Flickr / Julian Haler.

Have you taken any vacation time so far this year? Are you planning to? If you are like many American workers these days, the answer is, "No". For various reasons, employees are using just about half of their allotted vacation days, even though this often means that they forfeit the time.

Workers have put their work ethic in overdrive since the Great Recession, swapping time off for a chance to look better in the eyes of the boss. New evidence, however, suggests that rested employees actually get more done – and enjoy better overall health – than their nose-to-the-grindstone counterparts.

Job insecurity could lead to illness
Despite mounting evidence that taking time off is good for workers, 30% of employees don't dare take vacation time for fear of falling behind at work, according to a survey earlier this year by staffing firm Robert Half.

A new study by the U.S. Travel Association calls this problem the "Work Martyr Complex", in which employees work more and play less due to fear that they may be replaced.
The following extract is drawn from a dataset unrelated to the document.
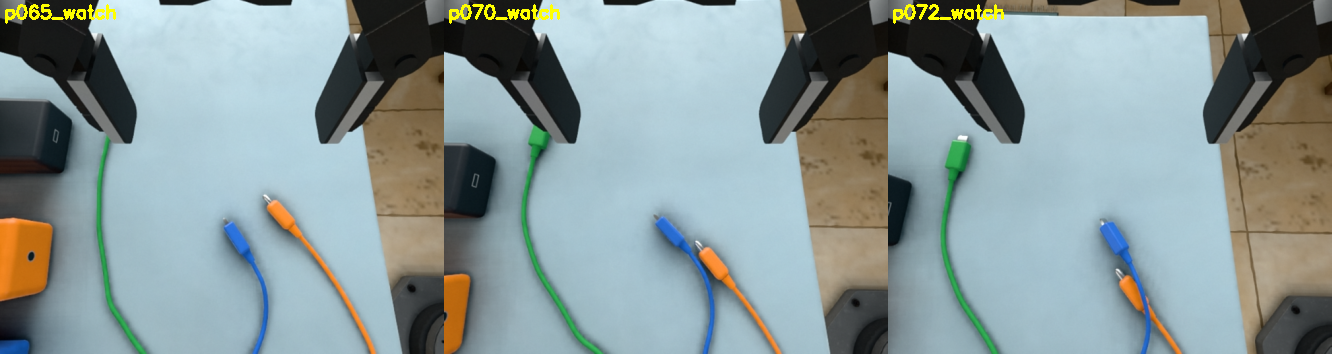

Over one-third of respondents said that they don't take time off because no one else has the ability to do their job.

Research shows that time off can be healthy. The ongoing Framingham Heart Study has linked vacations with cardiovascular health, with even one vacation-free work year resulting in additional heart stress. Vacations don't have to be long, or exotic – taking a few days doing whatever is enjoyable will help keep the circulatory system in good shape, and, possibly, add years to employees' lifespans.

Employers to workers: take a break
Some employers know the value of restored and renewed employees. Back in 2006, auditing firm EY, formerly known as Ernst & Young, found that for every 10 hours of vacation taken, employees scored 8% higher on performance reviews.

Framingham, Massachusetts software company AndPlus now allows employees to bank their unused vacation days, and plans projects so that team members can make use of down time to take time off throughout the year. Marketing software company HubSpot in Cambridge has unlimited vacation for its employees, eschewing the entire bureaucracy usually dedicated to parsing out time off. Instead, employees meld their leisure and work schedules more seamlessly, and the company has more time to dedicate to its customers. 

As more companies realize the value of work-life balance, encouraging employees to take time off may become a lot more common. As Robert Half notes, overwork causes burnout, leading to a loss of creativity. Managers should not only urge their workers to take a vacation, but should practice what they preach, by taking time off, too. After all, no one wants a stressed-out boss, right?